За два месяца я заработал больше, чем за все годы своего преподавания. Я глазам не верил. Болезни словно и не было. Мы с женой воспряли духом, и в августе сняли на четверых новый дом в Камнор-Плейс, Саттон. Найвудс прочел мои статьи, узнал о моих ежемесячных гонорарах, порадовался за меня и выразил свое удовольствие. Редакторы газет стали мне писать. При этом я продолжал работать заочным преподавателем, писал учебник по географии и сотрудничал с Грегори.
Я жил в Саттоне до Рождества, когда я расстался с женой, о чем подробно расскажу в следующей главе. Когда мы разъехались, я соединился с Кэтрин Роббинс, и с января 1894 года мы стали жить в Лондоне на Морнингтон-Плейс, семь.
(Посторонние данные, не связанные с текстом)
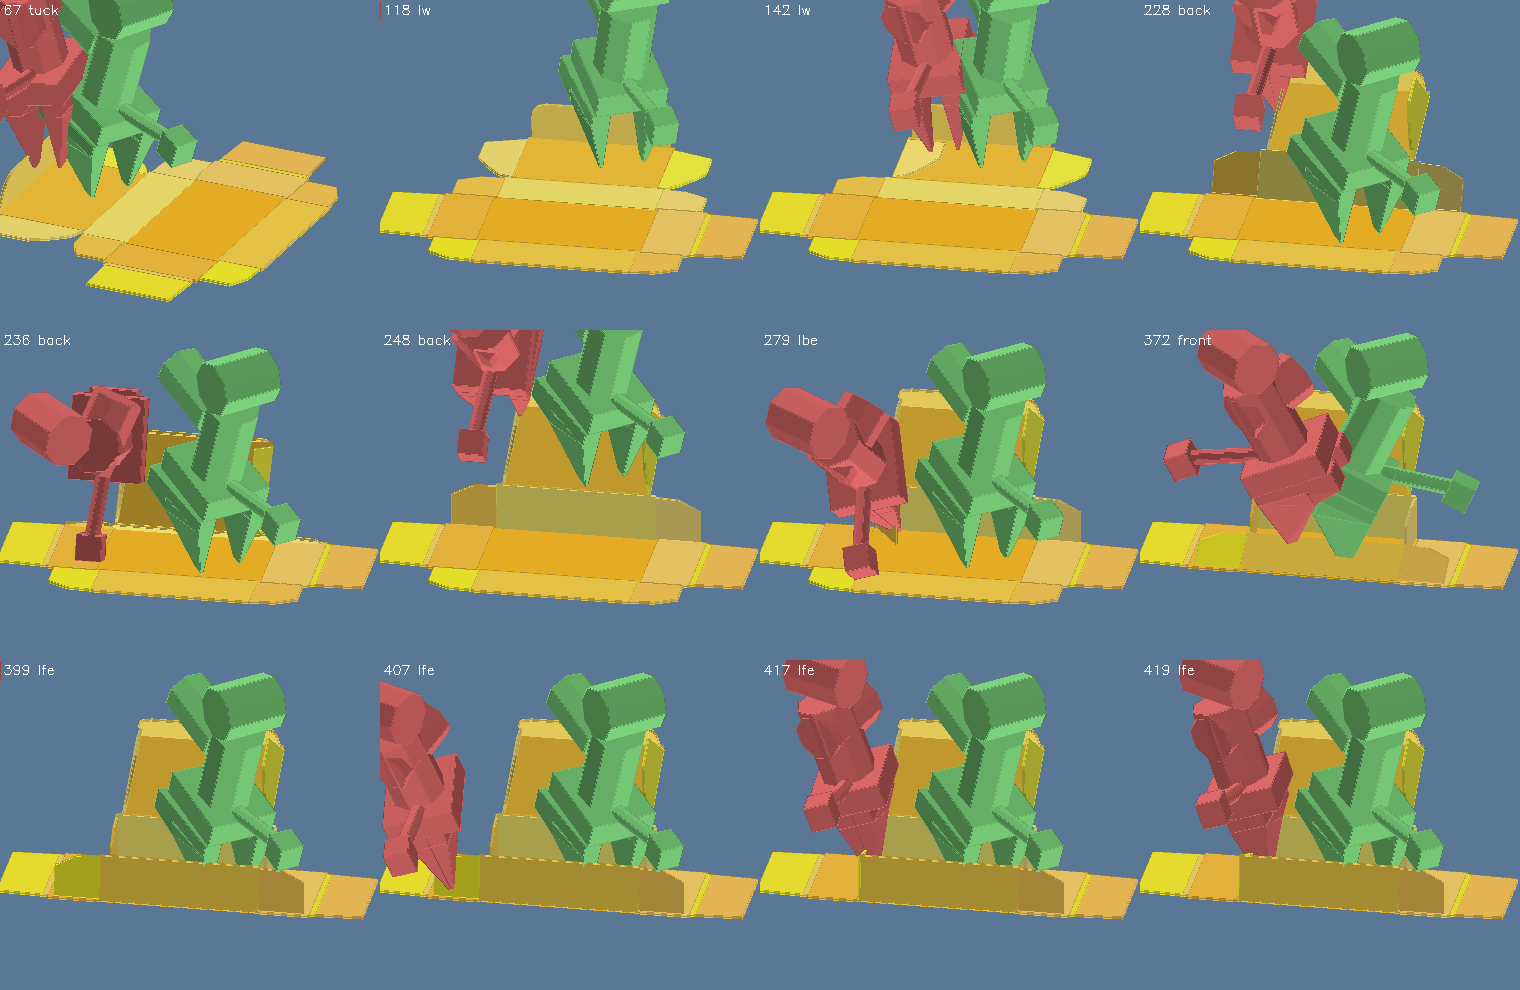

Она читала и делала заметки для своей диссертации на степень бакалавра наук; мы дружно скрипели перьями, сидя рядышком в нашей гостиной на нижнем этаже, рыскали по Лондону в поисках тем для моих публикаций и были очень счастливы друг с другом.
Я продолжал усердно и увлеченно писать, мысли шли одна за другой, а рукописи отвергались все реже и реже. Издатели ко мне присматривались, я же научался видеть, что больше им подходит. Но детально я расскажу позже, как складывались эти годы ученичества. Здесь я только сообщу, как рос мой счет в банке и жить мне становилось все легче. В 1893 году я заработал 380 фунтов 13 шиллингов 7 пенсов и еле-еле держался на плаву. Кэтрин Роббинс я увлек перспективой шикарной жизни меньше, чем на сто фунтов. Но в 1894 году я заработал 583 фунта 17 шиллингов 7 пенсов, в 1895 году – 792 фунта 2 шиллинга 5 пенсов, а в 1896 году – 1000 фунтов 56 шиллингов 9 пенсов. Год от года мои доходы росли. Мне удавалось теперь давать достаточные деньги Кэтрин и в Найвудс, притом вполне регулярно, и, оплатив свой развод, из месяца в месяц скрупулезно выделять алименты Изабелле, выдерживать вынужденные периоды безделья во время приступов болезни, правда, все более редких, скопить денег, построить дом и вырастить сыновей. Мне даже удалось в 1896 году переселить отца, мать и брата из Найвудса в более удобный дом в Лиссе, Роузнит, и потом купить этот дом для них. Судьба моя смилостивилась наконец, видимо довольная моими успехами, и перемены были теперь только к лучшему, так что передо мной открывались новые благоприятные возможности. Последнее большое препятствие на моем пути встретилось по дороге от Вильерс-стрит к Черинг-Кросс, когда у меня пошла горлом кровь.